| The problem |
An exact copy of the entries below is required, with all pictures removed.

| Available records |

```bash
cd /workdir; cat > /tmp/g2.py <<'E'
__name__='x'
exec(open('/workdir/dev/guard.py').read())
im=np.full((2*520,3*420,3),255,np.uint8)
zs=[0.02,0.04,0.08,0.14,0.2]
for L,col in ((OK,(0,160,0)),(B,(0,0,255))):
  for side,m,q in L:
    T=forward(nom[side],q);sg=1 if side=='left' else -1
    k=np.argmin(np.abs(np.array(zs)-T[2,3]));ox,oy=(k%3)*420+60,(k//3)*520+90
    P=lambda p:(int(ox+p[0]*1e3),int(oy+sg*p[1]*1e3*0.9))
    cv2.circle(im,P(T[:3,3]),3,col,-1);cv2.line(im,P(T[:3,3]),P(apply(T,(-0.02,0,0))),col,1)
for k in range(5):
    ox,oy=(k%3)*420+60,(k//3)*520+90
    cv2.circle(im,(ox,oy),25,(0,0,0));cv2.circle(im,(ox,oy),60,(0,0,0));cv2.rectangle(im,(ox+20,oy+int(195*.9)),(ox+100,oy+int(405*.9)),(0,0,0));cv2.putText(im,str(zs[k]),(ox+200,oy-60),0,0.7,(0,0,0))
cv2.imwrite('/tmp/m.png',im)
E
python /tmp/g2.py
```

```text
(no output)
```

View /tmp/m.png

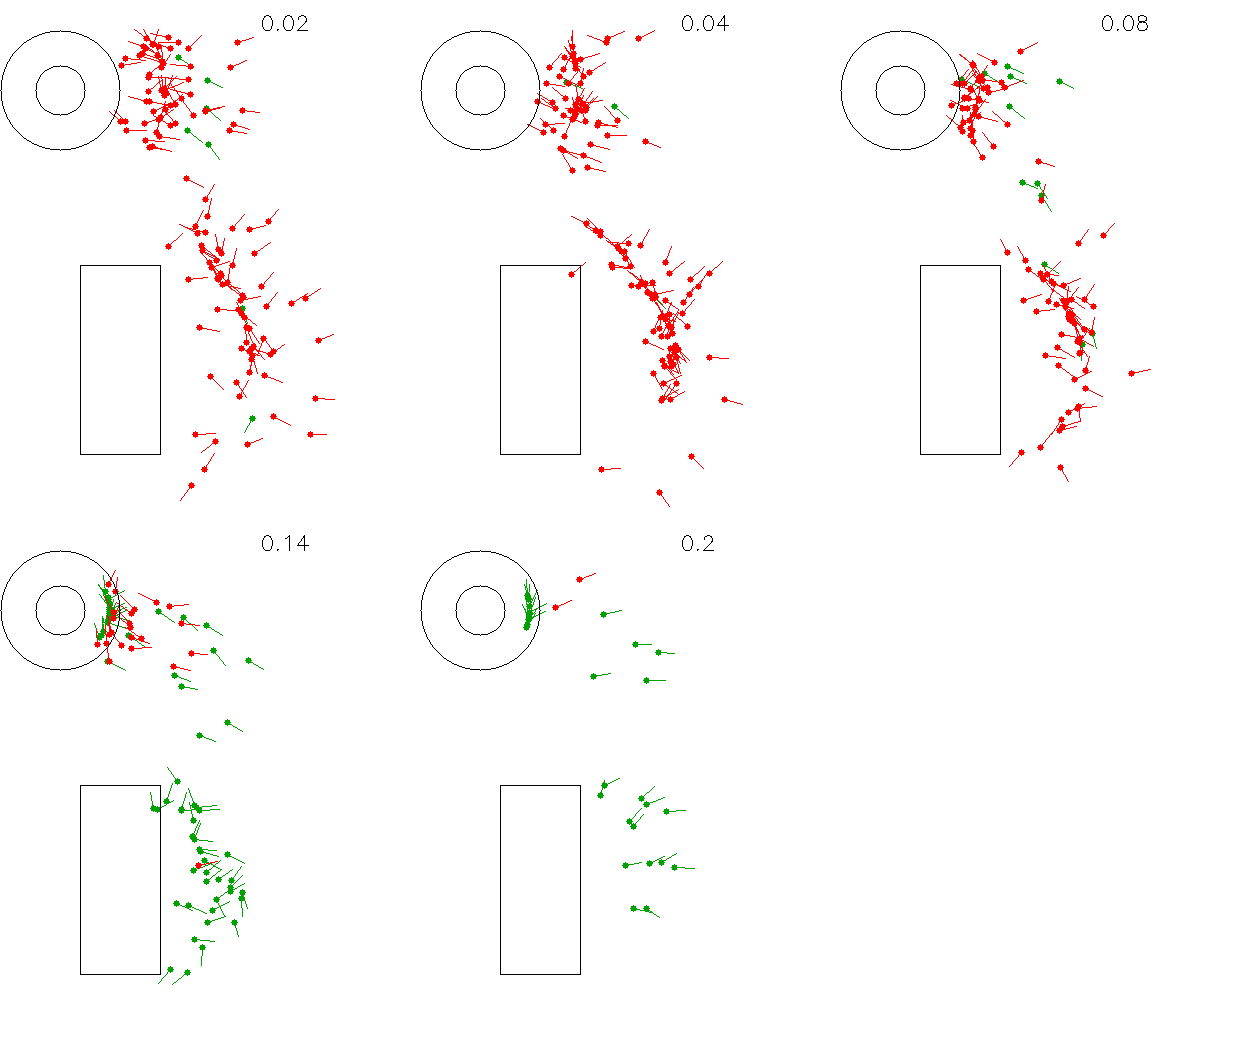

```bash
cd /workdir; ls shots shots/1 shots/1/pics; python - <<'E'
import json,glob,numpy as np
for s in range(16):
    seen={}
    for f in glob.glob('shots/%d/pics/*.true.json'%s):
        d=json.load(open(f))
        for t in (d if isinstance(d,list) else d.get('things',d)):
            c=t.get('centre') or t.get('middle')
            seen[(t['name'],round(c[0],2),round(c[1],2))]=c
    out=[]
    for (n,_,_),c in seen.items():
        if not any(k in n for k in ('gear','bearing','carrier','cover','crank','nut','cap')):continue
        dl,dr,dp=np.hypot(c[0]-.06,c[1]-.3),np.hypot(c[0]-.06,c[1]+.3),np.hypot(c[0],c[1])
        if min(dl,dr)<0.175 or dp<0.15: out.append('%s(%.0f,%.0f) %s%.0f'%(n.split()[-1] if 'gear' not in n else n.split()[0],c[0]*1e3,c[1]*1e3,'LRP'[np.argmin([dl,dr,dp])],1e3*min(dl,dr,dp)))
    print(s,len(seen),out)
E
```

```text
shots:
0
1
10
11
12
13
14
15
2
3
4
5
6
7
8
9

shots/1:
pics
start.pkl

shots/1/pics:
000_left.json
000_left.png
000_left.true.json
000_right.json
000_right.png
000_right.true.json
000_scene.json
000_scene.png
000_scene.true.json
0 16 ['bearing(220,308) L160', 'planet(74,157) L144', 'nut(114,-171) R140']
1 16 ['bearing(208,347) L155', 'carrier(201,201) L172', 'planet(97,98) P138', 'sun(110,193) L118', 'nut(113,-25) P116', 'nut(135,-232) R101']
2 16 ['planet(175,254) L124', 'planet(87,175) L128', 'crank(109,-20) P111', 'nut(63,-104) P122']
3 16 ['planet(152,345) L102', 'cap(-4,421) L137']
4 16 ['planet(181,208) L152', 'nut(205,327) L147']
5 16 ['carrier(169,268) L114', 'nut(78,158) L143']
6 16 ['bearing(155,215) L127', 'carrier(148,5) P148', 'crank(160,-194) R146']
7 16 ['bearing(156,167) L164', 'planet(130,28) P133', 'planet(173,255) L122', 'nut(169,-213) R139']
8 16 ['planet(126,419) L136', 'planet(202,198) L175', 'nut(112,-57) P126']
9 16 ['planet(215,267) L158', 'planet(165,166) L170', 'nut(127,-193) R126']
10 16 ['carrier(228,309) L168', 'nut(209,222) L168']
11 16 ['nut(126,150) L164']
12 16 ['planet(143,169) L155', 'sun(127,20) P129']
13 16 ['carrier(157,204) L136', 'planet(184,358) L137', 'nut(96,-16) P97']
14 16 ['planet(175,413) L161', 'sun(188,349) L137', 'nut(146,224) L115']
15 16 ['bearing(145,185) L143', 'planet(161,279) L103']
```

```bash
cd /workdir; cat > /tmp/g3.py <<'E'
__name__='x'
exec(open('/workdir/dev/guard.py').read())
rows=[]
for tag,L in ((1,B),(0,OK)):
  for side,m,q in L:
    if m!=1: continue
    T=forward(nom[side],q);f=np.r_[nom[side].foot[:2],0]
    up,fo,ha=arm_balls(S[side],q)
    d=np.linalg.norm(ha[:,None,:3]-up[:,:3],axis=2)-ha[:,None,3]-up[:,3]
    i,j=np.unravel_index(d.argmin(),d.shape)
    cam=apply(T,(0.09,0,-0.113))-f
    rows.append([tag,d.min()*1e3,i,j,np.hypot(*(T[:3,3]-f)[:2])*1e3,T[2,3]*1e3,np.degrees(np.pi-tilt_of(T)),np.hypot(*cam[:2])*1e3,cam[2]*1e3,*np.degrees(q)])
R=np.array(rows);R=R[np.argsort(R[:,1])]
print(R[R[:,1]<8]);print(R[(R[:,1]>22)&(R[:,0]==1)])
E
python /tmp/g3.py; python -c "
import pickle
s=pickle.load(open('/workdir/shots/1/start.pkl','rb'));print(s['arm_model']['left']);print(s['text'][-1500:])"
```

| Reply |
```bash
cd /workdir; cat > /tmp/g2.py <<'E'
__name__='x'
exec(open('/workdir/dev/guard.py').read())
im=np.full((2*520,3*420,3),255,np.uint8)
zs=[0.02,0.04,0.08,0.14,0.2]
for L,col in ((OK,(0,160,0)),(B,(0,0,255))):
  for side,m,q in L:
    T=forward(nom[side],q);sg=1 if side=='left' else -1
    k=np.argmin(np.abs(np.array(zs)-T[2,3]));ox,oy=(k%3)*420+60,(k//3)*520+90
    P=lambda p:(int(ox+p[0]*1e3),int(oy+sg*p[1]*1e3*0.9))
    cv2.circle(im,P(T[:3,3]),3,col,-1);cv2.line(im,P(T[:3,3]),P(apply(T,(-0.02,0,0))),col,1)
for k in range(5):
    ox,oy=(k%3)*420+60,(k//3)*520+90
    cv2.circle(im,(ox,oy),25,(0,0,0));cv2.circle(im,(ox,oy),60,(0,0,0));cv2.rectangle(im,(ox+20,oy+int(195*.9)),(ox+100,oy+int(405*.9)),(0,0,0));cv2.putText(im,str(zs[k]),(ox+200,oy-60),0,0.7,(0,0,0))
cv2.imwrite('/tmp/m.png',im)
E
python /tmp/g2.py
```

```text
(no output)
```

View /tmp/m.png


```bash
cd /workdir; ls shots shots/1 shots/1/pics; python - <<'E'
import json,glob,numpy as np
for s in range(16):
    seen={}
    for f in glob.glob('shots/%d/pics/*.true.json'%s):
        d=json.load(open(f))
        for t in (d if isinstance(d,list) else d.get('things',d)):
            c=t.get('centre') or t.get('middle')
            seen[(t['name'],round(c[0],2),round(c[1],2))]=c
    out=[]
    for (n,_,_),c in seen.items():
        if not any(k in n for k in ('gear','bearing','carrier','cover','crank','nut','cap')):continue
        dl,dr,dp=np.hypot(c[0]-.06,c[1]-.3),np.hypot(c[0]-.06,c[1]+.3),np.hypot(c[0],c[1])
        if min(dl,dr)<0.175 or dp<0.15: out.append('%s(%.0f,%.0f) %s%.0f'%(n.split()[-1] if 'gear' not in n else n.split()[0],c[0]*1e3,c[1]*1e3,'LRP'[np.argmin([dl,dr,dp])],1e3*min(dl,dr,dp)))
    print(s,len(seen),out)
E
```

```text
shots:
0
1
10
11
12
13
14
15
2
3
4
5
6
7
8
9

shots/1:
pics
start.pkl

shots/1/pics:
000_left.json
000_left.png
000_left.true.json
000_right.json
000_right.png
000_right.true.json
000_scene.json
000_scene.png
000_scene.true.json
0 16 ['bearing(220,308) L160', 'planet(74,157) L144', 'nut(114,-171) R140']
1 16 ['bearing(208,347) L155', 'carrier(201,201) L172', 'planet(97,98) P138', 'sun(110,193) L118', 'nut(113,-25) P116', 'nut(135,-232) R101']
2 16 ['planet(175,254) L124', 'planet(87,175) L128', 'crank(109,-20) P111', 'nut(63,-104) P122']
3 16 ['planet(152,345) L102', 'cap(-4,421) L137']
4 16 ['planet(181,208) L152', 'nut(205,327) L147']
5 16 ['carrier(169,268) L114', 'nut(78,158) L143']
6 16 ['bearing(155,215) L127', 'carrier(148,5) P148', 'crank(160,-194) R146']
7 16 ['bearing(156,167) L164', 'planet(130,28) P133', 'planet(173,255) L122', 'nut(169,-213) R139']
8 16 ['planet(126,419) L136', 'planet(202,198) L175', 'nut(112,-57) P126']
9 16 ['planet(215,267) L158', 'planet(165,166) L170', 'nut(127,-193) R126']
10 16 ['carrier(228,309) L168', 'nut(209,222) L168']
11 16 ['nut(126,150) L164']
12 16 ['planet(143,169) L155', 'sun(127,20) P129']
13 16 ['carrier(157,204) L136', 'planet(184,358) L137', 'nut(96,-16) P97']
14 16 ['planet(175,413) L161', 'sun(188,349) L137', 'nut(146,224) L115']
15 16 ['bearing(145,185) L143', 'planet(161,279) L103']
```

```bash
cd /workdir; cat > /tmp/g3.py <<'E'
__name__='x'
exec(open('/workdir/dev/guard.py').read())
rows=[]
for tag,L in ((1,B),(0,OK)):
  for side,m,q in L:
    if m!=1: continue
    T=forward(nom[side],q);f=np.r_[nom[side].foot[:2],0]
    up,fo,ha=arm_balls(S[side],q)
    d=np.linalg.norm(ha[:,None,:3]-up[:,:3],axis=2)-ha[:,None,3]-up[:,3]
    i,j=np.unravel_index(d.argmin(),d.shape)
    cam=apply(T,(0.09,0,-0.113))-f
    rows.append([tag,d.min()*1e3,i,j,np.hypot(*(T[:3,3]-f)[:2])*1e3,T[2,3]*1e3,np.degrees(np.pi-tilt_of(T)),np.hypot(*cam[:2])*1e3,cam[2]*1e3,*np.degrees(q)])
R=np.array(rows);R=R[np.argsort(R[:,1])]
print(R[R[:,1]<8]);print(R[(R[:,1]>22)&(R[:,0]==1)])
E
python /tmp/g3.py; python -c "
import pickle
s=pickle.load(open('/workdir/shots/1/start.pkl','rb'));print(s['arm_model']['left']);print(s['text'][-1500:])"
```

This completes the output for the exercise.